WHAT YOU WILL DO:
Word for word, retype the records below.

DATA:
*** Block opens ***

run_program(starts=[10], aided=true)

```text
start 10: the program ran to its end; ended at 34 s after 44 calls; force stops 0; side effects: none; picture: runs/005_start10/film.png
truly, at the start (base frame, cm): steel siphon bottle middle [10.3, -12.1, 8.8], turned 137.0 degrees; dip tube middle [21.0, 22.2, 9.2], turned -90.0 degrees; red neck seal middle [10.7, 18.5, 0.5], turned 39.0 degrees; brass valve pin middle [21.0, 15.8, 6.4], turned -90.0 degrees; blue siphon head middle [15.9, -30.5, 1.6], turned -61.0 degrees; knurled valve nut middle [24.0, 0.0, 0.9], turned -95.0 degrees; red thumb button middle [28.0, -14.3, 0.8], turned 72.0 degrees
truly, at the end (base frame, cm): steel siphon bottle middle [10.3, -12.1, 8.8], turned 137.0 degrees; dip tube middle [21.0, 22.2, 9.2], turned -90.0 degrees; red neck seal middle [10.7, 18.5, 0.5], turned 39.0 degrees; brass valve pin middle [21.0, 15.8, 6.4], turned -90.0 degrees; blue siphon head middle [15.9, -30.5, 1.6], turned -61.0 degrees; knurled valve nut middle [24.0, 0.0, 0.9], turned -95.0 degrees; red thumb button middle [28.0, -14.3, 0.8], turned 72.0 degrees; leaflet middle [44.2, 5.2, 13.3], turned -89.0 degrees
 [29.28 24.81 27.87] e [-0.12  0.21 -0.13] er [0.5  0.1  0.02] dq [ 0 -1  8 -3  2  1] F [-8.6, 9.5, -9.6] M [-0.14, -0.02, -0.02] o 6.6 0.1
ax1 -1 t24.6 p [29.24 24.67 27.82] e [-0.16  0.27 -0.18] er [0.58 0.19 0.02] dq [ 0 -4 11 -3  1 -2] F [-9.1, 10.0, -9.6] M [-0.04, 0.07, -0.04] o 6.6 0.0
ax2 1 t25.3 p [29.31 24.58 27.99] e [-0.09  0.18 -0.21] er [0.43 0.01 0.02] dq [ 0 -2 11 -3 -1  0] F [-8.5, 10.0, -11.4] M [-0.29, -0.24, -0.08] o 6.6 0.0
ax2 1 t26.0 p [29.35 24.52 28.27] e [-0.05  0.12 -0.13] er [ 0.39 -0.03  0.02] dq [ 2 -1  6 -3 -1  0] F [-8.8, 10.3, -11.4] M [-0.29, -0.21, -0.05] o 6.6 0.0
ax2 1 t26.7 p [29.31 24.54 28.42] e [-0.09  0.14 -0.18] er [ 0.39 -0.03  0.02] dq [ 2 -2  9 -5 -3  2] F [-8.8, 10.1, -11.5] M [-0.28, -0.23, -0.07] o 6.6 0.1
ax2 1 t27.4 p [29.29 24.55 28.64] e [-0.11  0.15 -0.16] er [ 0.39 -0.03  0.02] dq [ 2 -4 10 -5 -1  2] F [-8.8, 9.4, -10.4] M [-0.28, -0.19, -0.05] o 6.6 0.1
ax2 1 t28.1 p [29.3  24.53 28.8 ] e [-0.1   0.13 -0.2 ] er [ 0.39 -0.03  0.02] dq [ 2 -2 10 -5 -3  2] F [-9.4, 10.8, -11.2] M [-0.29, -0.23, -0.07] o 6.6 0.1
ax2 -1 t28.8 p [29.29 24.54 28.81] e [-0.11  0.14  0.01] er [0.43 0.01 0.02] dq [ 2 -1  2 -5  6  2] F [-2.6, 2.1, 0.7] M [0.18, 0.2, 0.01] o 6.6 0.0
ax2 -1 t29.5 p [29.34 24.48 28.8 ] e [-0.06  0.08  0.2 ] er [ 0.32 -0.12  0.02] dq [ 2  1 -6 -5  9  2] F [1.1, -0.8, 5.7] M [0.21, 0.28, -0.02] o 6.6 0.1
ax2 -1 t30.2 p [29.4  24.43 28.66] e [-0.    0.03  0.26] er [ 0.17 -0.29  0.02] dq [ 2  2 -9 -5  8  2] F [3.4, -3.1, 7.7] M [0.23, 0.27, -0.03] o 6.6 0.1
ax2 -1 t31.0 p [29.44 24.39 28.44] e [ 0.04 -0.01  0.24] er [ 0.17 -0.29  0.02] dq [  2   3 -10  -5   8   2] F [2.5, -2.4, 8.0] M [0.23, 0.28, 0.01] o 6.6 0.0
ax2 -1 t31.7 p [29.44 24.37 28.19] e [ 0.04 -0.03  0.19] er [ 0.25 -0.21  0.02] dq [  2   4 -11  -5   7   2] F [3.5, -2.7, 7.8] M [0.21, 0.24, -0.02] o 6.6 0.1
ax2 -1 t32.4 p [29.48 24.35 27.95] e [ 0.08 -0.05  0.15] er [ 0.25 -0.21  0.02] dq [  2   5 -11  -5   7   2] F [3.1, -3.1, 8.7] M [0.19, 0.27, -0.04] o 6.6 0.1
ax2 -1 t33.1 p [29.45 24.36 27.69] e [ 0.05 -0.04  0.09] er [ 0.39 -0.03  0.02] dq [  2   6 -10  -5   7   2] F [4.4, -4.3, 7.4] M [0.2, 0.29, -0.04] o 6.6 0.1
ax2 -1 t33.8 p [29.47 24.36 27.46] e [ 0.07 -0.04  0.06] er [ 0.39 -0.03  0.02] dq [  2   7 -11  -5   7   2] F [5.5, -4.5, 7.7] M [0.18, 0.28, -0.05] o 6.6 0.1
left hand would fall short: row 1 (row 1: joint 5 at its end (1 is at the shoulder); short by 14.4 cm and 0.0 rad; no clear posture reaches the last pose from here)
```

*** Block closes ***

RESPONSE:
run_program(starts=[10], aided=true)

```text
start 10: the program ran to its end; ended at 34 s after 44 calls; force stops 0; side effects: none; picture: runs/005_start10/film.png
truly, at the start (base frame, cm): steel siphon bottle middle [10.3, -12.1, 8.8], turned 137.0 degrees; dip tube middle [21.0, 22.2, 9.2], turned -90.0 degrees; red neck seal middle [10.7, 18.5, 0.5], turned 39.0 degrees; brass valve pin middle [21.0, 15.8, 6.4], turned -90.0 degrees; blue siphon head middle [15.9, -30.5, 1.6], turned -61.0 degrees; knurled valve nut middle [24.0, 0.0, 0.9], turned -95.0 degrees; red thumb button middle [28.0, -14.3, 0.8], turned 72.0 degrees
truly, at the end (base frame, cm): steel siphon bottle middle [10.3, -12.1, 8.8], turned 137.0 degrees; dip tube middle [21.0, 22.2, 9.2], turned -90.0 degrees; red neck seal middle [10.7, 18.5, 0.5], turned 39.0 degrees; brass valve pin middle [21.0, 15.8, 6.4], turned -90.0 degrees; blue siphon head middle [15.9, -30.5, 1.6], turned -61.0 degrees; knurled valve nut middle [24.0, 0.0, 0.9], turned -95.0 degrees; red thumb button middle [28.0, -14.3, 0.8], turned 72.0 degrees; leaflet middle [44.2, 5.2, 13.3], turned -89.0 degrees
 [29.28 24.81 27.87] e [-0.12  0.21 -0.13] er [0.5  0.1  0.02] dq [ 0 -1  8 -3  2  1] F [-8.6, 9.5, -9.6] M [-0.14, -0.02, -0.02] o 6.6 0.1
ax1 -1 t24.6 p [29.24 24.67 27.82] e [-0.16  0.27 -0.18] er [0.58 0.19 0.02] dq [ 0 -4 11 -3  1 -2] F [-9.1, 10.0, -9.6] M [-0.04, 0.07, -0.04] o 6.6 0.0
ax2 1 t25.3 p [29.31 24.58 27.99] e [-0.09  0.18 -0.21] er [0.43 0.01 0.02] dq [ 0 -2 11 -3 -1  0] F [-8.5, 10.0, -11.4] M [-0.29, -0.24, -0.08] o 6.6 0.0
ax2 1 t26.0 p [29.35 24.52 28.27] e [-0.05  0.12 -0.13] er [ 0.39 -0.03  0.02] dq [ 2 -1  6 -3 -1  0] F [-8.8, 10.3, -11.4] M [-0.29, -0.21, -0.05] o 6.6 0.0
ax2 1 t26.7 p [29.31 24.54 28.42] e [-0.09  0.14 -0.18] er [ 0.39 -0.03  0.02] dq [ 2 -2  9 -5 -3  2] F [-8.8, 10.1, -11.5] M [-0.28, -0.23, -0.07] o 6.6 0.1
ax2 1 t27.4 p [29.29 24.55 28.64] e [-0.11  0.15 -0.16] er [ 0.39 -0.03  0.02] dq [ 2 -4 10 -5 -1  2] F [-8.8, 9.4, -10.4] M [-0.28, -0.19, -0.05] o 6.6 0.1
ax2 1 t28.1 p [29.3  24.53 28.8 ] e [-0.1   0.13 -0.2 ] er [ 0.39 -0.03  0.02] dq [ 2 -2 10 -5 -3  2] F [-9.4, 10.8, -11.2] M [-0.29, -0.23, -0.07] o 6.6 0.1
ax2 -1 t28.8 p [29.29 24.54 28.81] e [-0.11  0.14  0.01] er [0.43 0.01 0.02] dq [ 2 -1  2 -5  6  2] F [-2.6, 2.1, 0.7] M [0.18, 0.2, 0.01] o 6.6 0.0
ax2 -1 t29.5 p [29.34 24.48 28.8 ] e [-0.06  0.08  0.2 ] er [ 0.32 -0.12  0.02] dq [ 2  1 -6 -5  9  2] F [1.1, -0.8, 5.7] M [0.21, 0.28, -0.02] o 6.6 0.1
ax2 -1 t30.2 p [29.4  24.43 28.66] e [-0.    0.03  0.26] er [ 0.17 -0.29  0.02] dq [ 2  2 -9 -5  8  2] F [3.4, -3.1, 7.7] M [0.23, 0.27, -0.03] o 6.6 0.1
ax2 -1 t31.0 p [29.44 24.39 28.44] e [ 0.04 -0.01  0.24] er [ 0.17 -0.29  0.02] dq [  2   3 -10  -5   8   2] F [2.5, -2.4, 8.0] M [0.23, 0.28, 0.01] o 6.6 0.0
ax2 -1 t31.7 p [29.44 24.37 28.19] e [ 0.04 -0.03  0.19] er [ 0.25 -0.21  0.02] dq [  2   4 -11  -5   7   2] F [3.5, -2.7, 7.8] M [0.21, 0.24, -0.02] o 6.6 0.1
ax2 -1 t32.4 p [29.48 24.35 27.95] e [ 0.08 -0.05  0.15] er [ 0.25 -0.21  0.02] dq [  2   5 -11  -5   7   2] F [3.1, -3.1, 8.7] M [0.19, 0.27, -0.04] o 6.6 0.1
ax2 -1 t33.1 p [29.45 24.36 27.69] e [ 0.05 -0.04  0.09] er [ 0.39 -0.03  0.02] dq [  2   6 -10  -5   7   2] F [4.4, -4.3, 7.4] M [0.2, 0.29, -0.04] o 6.6 0.1
ax2 -1 t33.8 p [29.47 24.36 27.46] e [ 0.07 -0.04  0.06] er [ 0.39 -0.03  0.02] dq [  2   7 -11  -5   7   2] F [5.5, -4.5, 7.7] M [0.18, 0.28, -0.05] o 6.6 0.1
left hand would fall short: row 1 (row 1: joint 5 at its end (1 is at the shoulder); short by 14.4 cm and 0.0 rad; no clear posture reaches the last pose from here)
```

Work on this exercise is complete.